El humo se apoderaba también de nosotros.
De a poco nos empezó a consumir la tiniebla. El sol quedó oculto tras la bruma gris tóxica que reinaba y era imposible ver qué había más allá de los 100 metros de distancia.
La gente trató de entender qué pasaba. Buscó información en internet, sintonizó el noticiero en la radio, encendió la tele y abrió el periódico. Algunos trataban de abrir y cerrar los ojos para asegurarse de que lo que veían no era una pesadilla. Quienes pudieron evacuar, se fueron buscando refugio en las montañas. Facebook se llenó de mensajes de búsqueda de humidificadores, aires acondicionados y atomizadores de agua. La gente empezó a hablar del “índice de la calidad del aire” señalando que estábamos en el color negro que no podía ser otra cosa que lo peor posible. Devino un insomnio colectivo que hacía que nadie pueda conciliar el sueño luego de las 4 de la mañana. El olor a muerte penetraba con mayor fuerza a esa hora.
Aunque era el tema más importante de la jornada se lo abordaba siempre cuidando no sumergirse demasiado en el problema. Se hablaba por ejemplo del humo y de los incendios forestales pero no de los pirómanos responsables de las llamas. Se hablaba de los sembradíos de coca y de la aprehensión de cuatro jornaleros y no de la ampliación del agromodelo de negocio suicida. Se hablaba de las concesiones de tierra y no del sistema extractivo insaciable e insostenible que lo estructura.
Las autoridades, como si todo el tiempo hubieran estado protegidos por una cápsula de vidrio infranqueable a la realidad, recién reaccionaron cuatro días desde el inicio de todo. Salieron a advertir que el escenario era peligroso, que no había que exponerse al aire libre y que teníamos que retornar al uso del barbijo.
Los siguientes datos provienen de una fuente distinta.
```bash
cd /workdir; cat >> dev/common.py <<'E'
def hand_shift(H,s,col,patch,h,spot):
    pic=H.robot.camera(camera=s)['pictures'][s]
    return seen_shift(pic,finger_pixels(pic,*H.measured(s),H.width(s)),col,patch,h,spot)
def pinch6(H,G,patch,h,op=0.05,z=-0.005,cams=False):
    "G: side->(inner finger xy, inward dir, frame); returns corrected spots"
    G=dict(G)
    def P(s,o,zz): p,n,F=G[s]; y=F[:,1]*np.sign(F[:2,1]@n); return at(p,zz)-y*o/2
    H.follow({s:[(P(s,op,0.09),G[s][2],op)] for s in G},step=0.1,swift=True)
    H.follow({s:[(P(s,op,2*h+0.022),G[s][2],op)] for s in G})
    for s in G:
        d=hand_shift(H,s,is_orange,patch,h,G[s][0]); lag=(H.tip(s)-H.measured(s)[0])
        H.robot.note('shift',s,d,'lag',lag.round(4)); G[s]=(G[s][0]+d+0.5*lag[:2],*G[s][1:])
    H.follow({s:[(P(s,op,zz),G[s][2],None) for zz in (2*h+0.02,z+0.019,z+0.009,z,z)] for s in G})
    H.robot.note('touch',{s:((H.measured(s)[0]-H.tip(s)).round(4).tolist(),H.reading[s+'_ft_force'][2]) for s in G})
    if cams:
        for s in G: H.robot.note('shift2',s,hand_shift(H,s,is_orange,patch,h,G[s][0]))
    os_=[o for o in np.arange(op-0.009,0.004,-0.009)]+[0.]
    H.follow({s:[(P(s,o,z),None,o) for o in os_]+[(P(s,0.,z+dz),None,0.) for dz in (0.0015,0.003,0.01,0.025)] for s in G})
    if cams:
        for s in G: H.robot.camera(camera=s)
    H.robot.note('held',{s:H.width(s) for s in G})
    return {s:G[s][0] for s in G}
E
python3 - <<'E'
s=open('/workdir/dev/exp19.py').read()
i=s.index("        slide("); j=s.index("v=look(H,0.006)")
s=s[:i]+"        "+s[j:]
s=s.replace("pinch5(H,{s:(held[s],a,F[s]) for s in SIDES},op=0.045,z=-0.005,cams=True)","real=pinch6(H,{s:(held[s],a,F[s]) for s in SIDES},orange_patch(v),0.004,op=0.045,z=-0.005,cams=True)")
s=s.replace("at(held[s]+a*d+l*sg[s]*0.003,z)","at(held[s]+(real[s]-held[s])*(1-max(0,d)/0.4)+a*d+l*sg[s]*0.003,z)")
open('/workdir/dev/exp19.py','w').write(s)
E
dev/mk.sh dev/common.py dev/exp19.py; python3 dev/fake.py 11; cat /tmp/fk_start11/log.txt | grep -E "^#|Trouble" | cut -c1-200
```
También dispusieron la suspensión de las clases escolares para proteger a los menores, como si para entonces el humo no se hubiera apoderado ya de todos los poros y rincones.
Un día, cuando la ciudad parecía empezar a solidificar lo tenebroso y la gente a sobrellevar la penumbra, empezó a llover. Al inicio la lluvia vino tímida y leve pero luego tomó tal intensidad que pudo escurrir el hollín. Llovió como el llanto más desconsolado de un corazón roto y el agua fue tal que además del humo se llevó el caldo de cultivo de indignación que estaba empezando a germinar en el interior ciudadano.
Tras la lluvia ya no hubo más preguntas. No hubo más respuestas. Nadie quiso seguir hablando de este tema y aunque quedará en la memoria colectiva, sólo pensaremos en esta escena apocalíptica el próximo año, cuando vuelva a ocurrirnos con mayor intensidad la distopía.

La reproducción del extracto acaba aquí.